Weibull Distributions

About Weibull Distribution Models

The Weibull distribution is widely used in reliability and life (failure rate) data analysis. The toolbox provides the two-parameter Weibull distribution

$y = a b x^{b - 1} e^{- a x^{b}}$

whereais the scale parameter andbis the shape parameter.

Note that there are other Weibull distributions, but you must create a custom equation to use these distributions:

A three-parameter Weibull distribution withxreplaced byx – cwherecis the location parameter
A one-parameter Weibull distribution where the shape parameter is fixed and only the scale parameter is fitted.

曲线拟合工具箱™不符合威布尔probability distributions to a sample of data. Instead, it fits curves to response and predictor data such that the curve has the same shape as a Weibull distribution.

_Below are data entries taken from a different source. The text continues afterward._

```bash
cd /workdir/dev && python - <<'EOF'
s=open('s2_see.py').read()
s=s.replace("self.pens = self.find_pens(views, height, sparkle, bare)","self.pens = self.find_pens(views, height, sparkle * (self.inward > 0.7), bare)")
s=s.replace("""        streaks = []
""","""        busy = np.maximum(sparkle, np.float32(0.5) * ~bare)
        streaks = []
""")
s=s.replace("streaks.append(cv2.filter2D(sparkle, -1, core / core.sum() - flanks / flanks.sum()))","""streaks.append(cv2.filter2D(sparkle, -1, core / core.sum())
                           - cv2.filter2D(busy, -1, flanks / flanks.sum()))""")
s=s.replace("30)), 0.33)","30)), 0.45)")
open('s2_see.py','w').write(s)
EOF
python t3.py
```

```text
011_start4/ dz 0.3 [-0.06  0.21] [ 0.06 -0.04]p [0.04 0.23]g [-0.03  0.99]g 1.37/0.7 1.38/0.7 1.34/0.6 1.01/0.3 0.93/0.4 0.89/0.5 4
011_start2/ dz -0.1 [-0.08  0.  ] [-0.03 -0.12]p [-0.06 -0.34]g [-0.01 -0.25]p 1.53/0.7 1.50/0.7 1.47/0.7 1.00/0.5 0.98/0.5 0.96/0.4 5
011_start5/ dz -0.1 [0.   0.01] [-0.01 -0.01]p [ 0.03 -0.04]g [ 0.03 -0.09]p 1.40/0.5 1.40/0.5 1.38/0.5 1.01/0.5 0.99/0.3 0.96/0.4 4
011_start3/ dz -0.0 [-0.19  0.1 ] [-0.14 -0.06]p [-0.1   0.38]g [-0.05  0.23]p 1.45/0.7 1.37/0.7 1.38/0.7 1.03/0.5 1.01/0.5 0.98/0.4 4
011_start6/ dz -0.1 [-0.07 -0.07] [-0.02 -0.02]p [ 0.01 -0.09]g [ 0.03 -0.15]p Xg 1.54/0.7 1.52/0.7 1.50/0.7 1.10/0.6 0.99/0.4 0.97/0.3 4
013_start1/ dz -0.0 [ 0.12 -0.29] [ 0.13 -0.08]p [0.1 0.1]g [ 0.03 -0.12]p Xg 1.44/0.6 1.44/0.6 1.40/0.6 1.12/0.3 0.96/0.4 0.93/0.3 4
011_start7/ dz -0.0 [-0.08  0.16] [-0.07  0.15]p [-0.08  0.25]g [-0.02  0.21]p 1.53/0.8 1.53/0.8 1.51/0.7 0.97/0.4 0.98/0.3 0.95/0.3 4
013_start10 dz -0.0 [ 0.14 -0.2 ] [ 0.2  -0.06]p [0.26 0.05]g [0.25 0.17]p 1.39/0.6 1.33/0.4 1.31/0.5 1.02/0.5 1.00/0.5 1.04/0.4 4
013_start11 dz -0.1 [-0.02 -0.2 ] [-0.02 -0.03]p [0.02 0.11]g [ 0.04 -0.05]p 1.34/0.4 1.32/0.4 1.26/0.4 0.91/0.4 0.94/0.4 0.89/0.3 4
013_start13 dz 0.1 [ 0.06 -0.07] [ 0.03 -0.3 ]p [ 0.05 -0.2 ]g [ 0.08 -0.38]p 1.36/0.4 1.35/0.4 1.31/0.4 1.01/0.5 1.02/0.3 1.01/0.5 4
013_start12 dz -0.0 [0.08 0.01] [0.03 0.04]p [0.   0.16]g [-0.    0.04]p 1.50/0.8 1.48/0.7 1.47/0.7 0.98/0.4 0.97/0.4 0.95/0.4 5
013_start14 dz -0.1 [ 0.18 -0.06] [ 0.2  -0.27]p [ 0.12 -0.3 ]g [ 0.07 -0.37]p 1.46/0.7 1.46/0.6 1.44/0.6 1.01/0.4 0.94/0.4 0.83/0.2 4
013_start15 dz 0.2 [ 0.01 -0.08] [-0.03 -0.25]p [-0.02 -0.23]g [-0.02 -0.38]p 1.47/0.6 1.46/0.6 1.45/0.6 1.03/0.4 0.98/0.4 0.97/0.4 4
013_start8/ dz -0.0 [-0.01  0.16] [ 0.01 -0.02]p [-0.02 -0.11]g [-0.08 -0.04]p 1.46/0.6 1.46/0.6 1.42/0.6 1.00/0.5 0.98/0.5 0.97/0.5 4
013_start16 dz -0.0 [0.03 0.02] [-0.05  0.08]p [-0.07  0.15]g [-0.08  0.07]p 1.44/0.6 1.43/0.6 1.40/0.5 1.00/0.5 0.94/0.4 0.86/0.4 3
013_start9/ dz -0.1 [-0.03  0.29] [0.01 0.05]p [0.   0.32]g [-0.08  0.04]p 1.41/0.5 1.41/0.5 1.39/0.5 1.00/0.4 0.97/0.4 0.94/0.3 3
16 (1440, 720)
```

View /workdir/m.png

Fit Weibull Models Interactively

Open the Curve Fitter app by enteringcurveFitterat the MATLAB^®command line. Alternatively, on theAppstab, in theMath, Statistics and Optimizationgroup, clickCurve Fitter.
In the Curve Fitter app, select curve data. On theCurve Fittertab, in theDatasection, clickSelect Data. In theSelect Fitting Datadialog box, selectX DataandY Data, or justY Dataagainst an index.
Click the arrow in theFit Typesection to open the gallery, and clickWeibullin theRegression Modelsgroup.

Fit Options pane for Weibull fit

There are no fit settings to configure in theFit Optionspane.

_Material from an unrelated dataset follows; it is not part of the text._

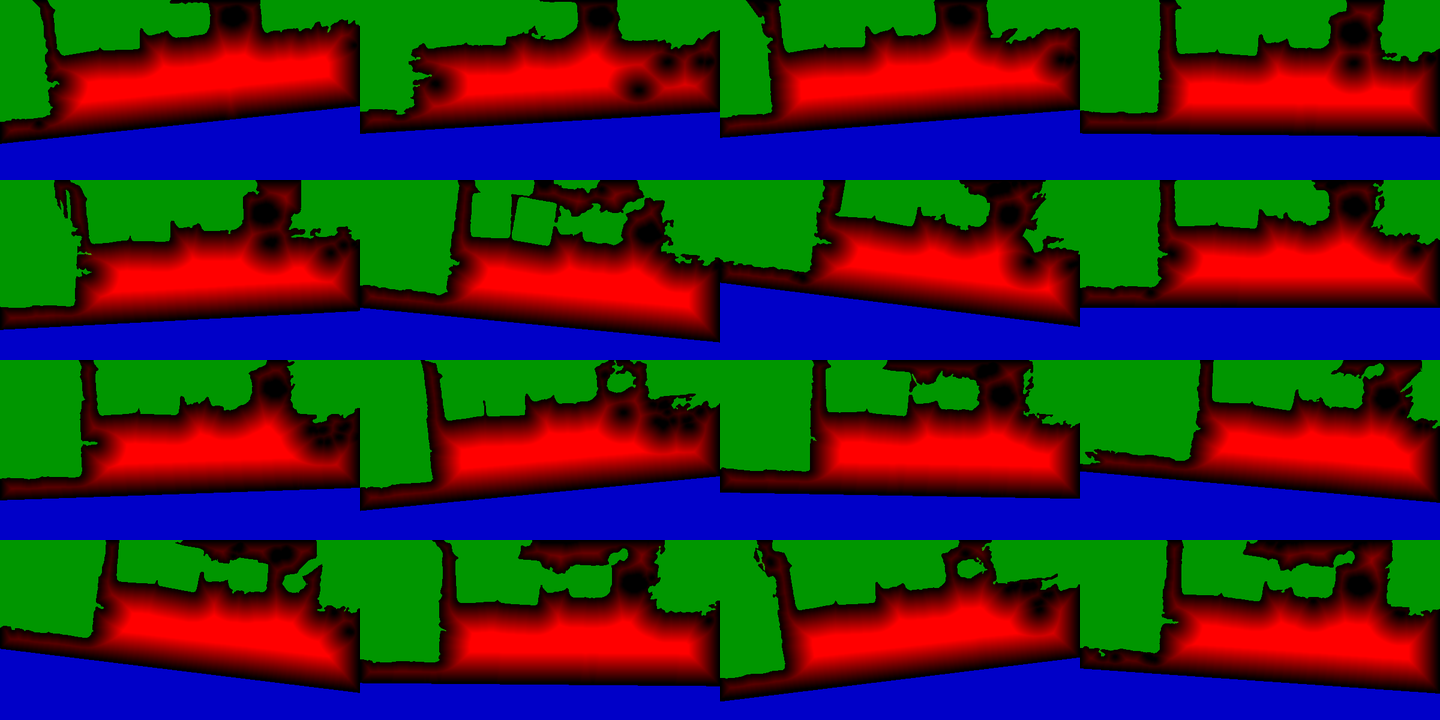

Optionally, in theAdvanced Options节中,指定系数开始值和constraint bounds, or change algorithm settings. The app calculates random start points forWeibullfits, defined on the interval [0 1]. You can override the start points and specify your own values in theFit Optionspane.

For more information on the settings, seeSpecify Fit Options and Optimized Starting Points.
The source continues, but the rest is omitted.